Private equity and VC players make a killing as IPO rush yields them ₹10,000 crore

Private equity and VC players make a killing as IPO rush yields them ₹10,000 crore
Source: Unsplash
  • Private equity and venture capital firms exited 17 companies via IPOs in 2023, amounting to ₹10,007 crore.
  • PE/VCs sold stakes in Delhivery, Zomato and Paytm PE/VCs this year via block deals.
  • Open market exits accounted for 57% of all exits by value in August, says a report by IVCA-E&Y.
  • Experts say that more exits via open markets is a sign of maturity in the ecosystem.
The great rush for initial public offerings (IPOs) has landed a bounty of massive proportions for entrepreneurs and investors alike. And a fourth of all the funds raised, and almost half of all the offer-for-sale capital landed in the coffers of private equity and venture capital firms. This is in addition to the large block deal action seen between August and September, especially in new-age companies.

A total of ₹40,773 crore was raised by 46 mainboard public offers in 2023 up until the third week of November. Around half of it — ₹23,714 crore raised as offers-for-sale by promoters, existing investors and more. Of this, PE and VC players made as much as ₹10,007 crore across 17 IPOs via offers-for-sale, according to data by Primedatabase.

Mainboard IPOs in 2023
Total issue amount ₹40,773 crore
Offers for sale₹23,714 crore
Fresh Capital ₹17,059 crore
PE/VC exits ₹10,007 crore
Source: Primedatabase

This year’s largest IPO of Mankind Pharma saw the chunkiest of PE/VC exits amounting to ₹3,244 crore. A few large IPOs like Concord Biotech, R R Kabel and one of India’s most-awaited issues, Tata Technologies saw large PE/VC sell-offs.

CompanyPE/VCs exited Amount
Mankind PharmaBeige, Cairnhill CGPE, Cairnhill CIPEF and Link Investment Trust ₹3,244 crore
Concord BiotechHelix Investment Holdings₹1,550 crore
R R KabelTPG Asia VII SF₹1,334 crore
Honasa ConsumerFireside Ventures Fund Sofina Ventures S.A.Stellaris Venture Partners India I₹922 crore
Tata TechnologiesAlpha TC Holdings Pte. Ltd Tata Capital Growth Fund I₹692 crore
Source: Primedatabase

Open Sesame with IPO markets

The opening up of the IPO market as an exit route is good news for PE and VC investors. Even if they’re not a part of the offer-for-sale in an issue, being part of a public listed company frees-up their shares for block deals.

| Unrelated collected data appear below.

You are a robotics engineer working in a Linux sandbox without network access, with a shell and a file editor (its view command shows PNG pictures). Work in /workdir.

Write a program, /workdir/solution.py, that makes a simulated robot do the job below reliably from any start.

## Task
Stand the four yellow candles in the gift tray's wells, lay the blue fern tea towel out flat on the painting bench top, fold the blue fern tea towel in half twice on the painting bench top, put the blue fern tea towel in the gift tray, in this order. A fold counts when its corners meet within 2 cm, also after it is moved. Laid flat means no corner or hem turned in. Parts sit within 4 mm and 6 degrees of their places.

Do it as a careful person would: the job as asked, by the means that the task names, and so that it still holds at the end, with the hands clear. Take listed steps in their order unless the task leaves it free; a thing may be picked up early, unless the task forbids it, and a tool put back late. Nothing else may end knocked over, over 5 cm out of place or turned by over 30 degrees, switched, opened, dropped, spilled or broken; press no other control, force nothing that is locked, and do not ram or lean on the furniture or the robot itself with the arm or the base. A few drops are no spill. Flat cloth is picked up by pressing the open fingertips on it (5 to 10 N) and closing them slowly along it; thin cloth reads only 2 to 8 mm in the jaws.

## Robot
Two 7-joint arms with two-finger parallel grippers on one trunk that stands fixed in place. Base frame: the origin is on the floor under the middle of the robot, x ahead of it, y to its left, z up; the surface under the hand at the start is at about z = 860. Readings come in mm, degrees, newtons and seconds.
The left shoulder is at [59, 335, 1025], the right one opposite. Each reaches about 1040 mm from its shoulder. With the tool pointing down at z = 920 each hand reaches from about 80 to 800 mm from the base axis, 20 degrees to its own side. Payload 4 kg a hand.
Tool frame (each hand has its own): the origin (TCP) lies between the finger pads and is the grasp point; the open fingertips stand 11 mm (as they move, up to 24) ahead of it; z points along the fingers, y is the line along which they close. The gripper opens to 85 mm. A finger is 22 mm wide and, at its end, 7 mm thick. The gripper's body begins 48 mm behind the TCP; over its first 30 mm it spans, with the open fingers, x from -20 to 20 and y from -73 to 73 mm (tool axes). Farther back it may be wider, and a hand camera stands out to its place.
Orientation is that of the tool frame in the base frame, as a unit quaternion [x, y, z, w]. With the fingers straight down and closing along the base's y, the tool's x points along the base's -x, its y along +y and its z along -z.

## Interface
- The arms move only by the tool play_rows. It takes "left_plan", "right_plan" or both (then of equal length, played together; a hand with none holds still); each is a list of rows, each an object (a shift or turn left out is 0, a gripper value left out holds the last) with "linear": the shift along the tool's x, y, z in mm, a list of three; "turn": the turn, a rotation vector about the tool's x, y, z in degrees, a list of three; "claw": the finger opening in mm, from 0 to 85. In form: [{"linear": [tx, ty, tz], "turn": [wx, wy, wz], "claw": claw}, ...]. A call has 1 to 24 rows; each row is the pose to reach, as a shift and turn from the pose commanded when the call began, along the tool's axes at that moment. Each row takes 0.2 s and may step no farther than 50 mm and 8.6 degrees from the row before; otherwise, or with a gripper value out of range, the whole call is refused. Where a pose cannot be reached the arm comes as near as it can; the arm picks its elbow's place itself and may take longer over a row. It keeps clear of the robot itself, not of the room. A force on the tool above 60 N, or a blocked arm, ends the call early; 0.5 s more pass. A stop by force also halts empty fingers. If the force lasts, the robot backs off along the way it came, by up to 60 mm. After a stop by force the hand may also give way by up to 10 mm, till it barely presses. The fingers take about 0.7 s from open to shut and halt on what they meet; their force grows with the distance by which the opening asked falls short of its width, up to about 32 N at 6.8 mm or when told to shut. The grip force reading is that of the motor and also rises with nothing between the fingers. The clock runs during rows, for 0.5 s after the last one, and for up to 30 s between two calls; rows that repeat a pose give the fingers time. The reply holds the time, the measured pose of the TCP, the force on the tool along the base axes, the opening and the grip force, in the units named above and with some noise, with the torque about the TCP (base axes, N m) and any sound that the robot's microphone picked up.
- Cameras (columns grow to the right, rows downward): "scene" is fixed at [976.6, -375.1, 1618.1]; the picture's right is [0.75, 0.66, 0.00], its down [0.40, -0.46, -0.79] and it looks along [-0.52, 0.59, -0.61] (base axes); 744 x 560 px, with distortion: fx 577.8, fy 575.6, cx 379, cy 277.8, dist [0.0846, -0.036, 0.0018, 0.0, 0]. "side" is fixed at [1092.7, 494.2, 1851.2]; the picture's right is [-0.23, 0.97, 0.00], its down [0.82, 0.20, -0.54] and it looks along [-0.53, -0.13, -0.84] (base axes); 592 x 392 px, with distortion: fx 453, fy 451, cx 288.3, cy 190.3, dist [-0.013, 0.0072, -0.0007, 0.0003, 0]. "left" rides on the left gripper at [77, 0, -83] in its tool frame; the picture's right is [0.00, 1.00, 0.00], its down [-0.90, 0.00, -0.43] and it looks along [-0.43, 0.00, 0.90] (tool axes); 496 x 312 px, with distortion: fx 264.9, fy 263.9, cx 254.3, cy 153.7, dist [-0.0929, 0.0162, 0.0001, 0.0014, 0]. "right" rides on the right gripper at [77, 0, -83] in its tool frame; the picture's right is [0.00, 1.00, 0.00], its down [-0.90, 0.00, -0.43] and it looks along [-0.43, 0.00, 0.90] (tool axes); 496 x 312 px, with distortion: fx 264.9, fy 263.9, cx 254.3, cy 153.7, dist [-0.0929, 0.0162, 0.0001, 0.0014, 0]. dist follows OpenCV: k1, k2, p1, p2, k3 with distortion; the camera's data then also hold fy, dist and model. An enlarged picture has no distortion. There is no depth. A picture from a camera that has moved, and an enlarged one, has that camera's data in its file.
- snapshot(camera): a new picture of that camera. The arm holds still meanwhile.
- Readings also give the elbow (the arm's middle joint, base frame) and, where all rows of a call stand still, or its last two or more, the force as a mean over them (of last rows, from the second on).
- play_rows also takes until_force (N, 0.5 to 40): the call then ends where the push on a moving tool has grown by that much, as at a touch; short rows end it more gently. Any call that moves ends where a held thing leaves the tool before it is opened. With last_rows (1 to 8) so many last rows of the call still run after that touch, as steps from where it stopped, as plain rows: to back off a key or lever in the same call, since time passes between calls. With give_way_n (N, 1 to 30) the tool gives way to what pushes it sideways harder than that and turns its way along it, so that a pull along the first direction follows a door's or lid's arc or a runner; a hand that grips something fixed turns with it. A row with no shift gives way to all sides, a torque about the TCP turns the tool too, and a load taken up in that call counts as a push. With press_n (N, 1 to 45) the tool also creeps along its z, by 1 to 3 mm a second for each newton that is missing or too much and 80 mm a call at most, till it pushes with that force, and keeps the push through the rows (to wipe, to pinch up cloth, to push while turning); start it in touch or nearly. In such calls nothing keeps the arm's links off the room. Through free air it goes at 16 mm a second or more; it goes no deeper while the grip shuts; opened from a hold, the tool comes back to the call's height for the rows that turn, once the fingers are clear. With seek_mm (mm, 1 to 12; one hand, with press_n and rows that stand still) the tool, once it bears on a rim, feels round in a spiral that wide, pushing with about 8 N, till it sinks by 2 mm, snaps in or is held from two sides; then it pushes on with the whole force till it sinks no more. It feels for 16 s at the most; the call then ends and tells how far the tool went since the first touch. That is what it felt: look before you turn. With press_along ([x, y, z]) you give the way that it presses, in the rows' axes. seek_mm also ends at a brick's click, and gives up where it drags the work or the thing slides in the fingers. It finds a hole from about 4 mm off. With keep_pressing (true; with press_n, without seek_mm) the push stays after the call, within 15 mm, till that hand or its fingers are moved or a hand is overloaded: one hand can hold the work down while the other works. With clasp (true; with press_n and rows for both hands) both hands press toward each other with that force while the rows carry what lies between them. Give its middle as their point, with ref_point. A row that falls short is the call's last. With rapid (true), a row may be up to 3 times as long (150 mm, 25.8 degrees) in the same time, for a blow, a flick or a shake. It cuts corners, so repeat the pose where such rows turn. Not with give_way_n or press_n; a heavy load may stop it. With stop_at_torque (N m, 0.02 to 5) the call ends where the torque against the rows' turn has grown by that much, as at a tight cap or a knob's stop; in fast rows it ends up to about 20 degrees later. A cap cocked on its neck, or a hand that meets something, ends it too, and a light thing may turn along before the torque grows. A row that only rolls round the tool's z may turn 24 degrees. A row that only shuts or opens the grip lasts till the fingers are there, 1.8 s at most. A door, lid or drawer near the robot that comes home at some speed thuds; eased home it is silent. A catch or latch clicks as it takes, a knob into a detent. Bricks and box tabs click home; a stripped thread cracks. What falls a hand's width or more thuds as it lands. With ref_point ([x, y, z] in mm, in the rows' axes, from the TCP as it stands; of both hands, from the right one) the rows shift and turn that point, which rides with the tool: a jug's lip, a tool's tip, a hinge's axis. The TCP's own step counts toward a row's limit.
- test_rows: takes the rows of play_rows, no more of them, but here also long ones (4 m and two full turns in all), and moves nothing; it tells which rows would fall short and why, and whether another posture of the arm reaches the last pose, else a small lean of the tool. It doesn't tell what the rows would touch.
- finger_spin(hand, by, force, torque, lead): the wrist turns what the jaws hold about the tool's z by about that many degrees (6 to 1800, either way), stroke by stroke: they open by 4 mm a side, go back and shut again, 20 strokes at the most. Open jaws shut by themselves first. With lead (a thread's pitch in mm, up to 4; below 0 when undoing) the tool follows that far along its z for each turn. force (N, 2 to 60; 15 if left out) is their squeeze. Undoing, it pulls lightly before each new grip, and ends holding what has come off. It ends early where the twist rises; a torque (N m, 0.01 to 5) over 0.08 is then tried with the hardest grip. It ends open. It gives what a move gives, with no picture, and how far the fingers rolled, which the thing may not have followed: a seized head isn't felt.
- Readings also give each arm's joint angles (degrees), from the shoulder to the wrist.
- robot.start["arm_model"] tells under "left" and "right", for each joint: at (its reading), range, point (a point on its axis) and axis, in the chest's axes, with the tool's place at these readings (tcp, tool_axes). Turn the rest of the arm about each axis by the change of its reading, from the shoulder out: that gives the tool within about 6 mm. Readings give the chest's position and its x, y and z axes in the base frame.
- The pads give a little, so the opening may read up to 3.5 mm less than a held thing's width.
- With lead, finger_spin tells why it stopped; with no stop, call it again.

“IPOs are a credible exit channel for VC/PE funds. Revival of the IPO market is certainly good news for the investors. Equally good news is the performance of some of the marquee tech stocks that have been listed on the stock market in the last few years,” Fazal Ahad, managing director at Merisis Advisors told Business Insider India.

Thanks to the bull run of stock markets seen since August, there have been a lot of block deals by large PE/VC investors. In as many as 29 large block deals since September, Softbank, Tiger Global, Bain and TPG sold stakes in new-age internet companies like PB Fintech, Delhivery, Zomato and Paytm, as per data by Kotak Institutional Equities.

According to IVCA-EY monthly PE/VC roundup, August 2023 saw exits to the tune of $4.3 billion across 37 deals in August 2023. And, open market exits accounting for 57% of all exits by value.

The best is yet to come

The buzz in the primary and secondary markets coupled with the exits they provide is a sign of maturity in the VC ecosystem, say experts. And there are more to come, as per Redseer. As many as 30 unicorns that are valued over $1 billion will become IPO-ready next year.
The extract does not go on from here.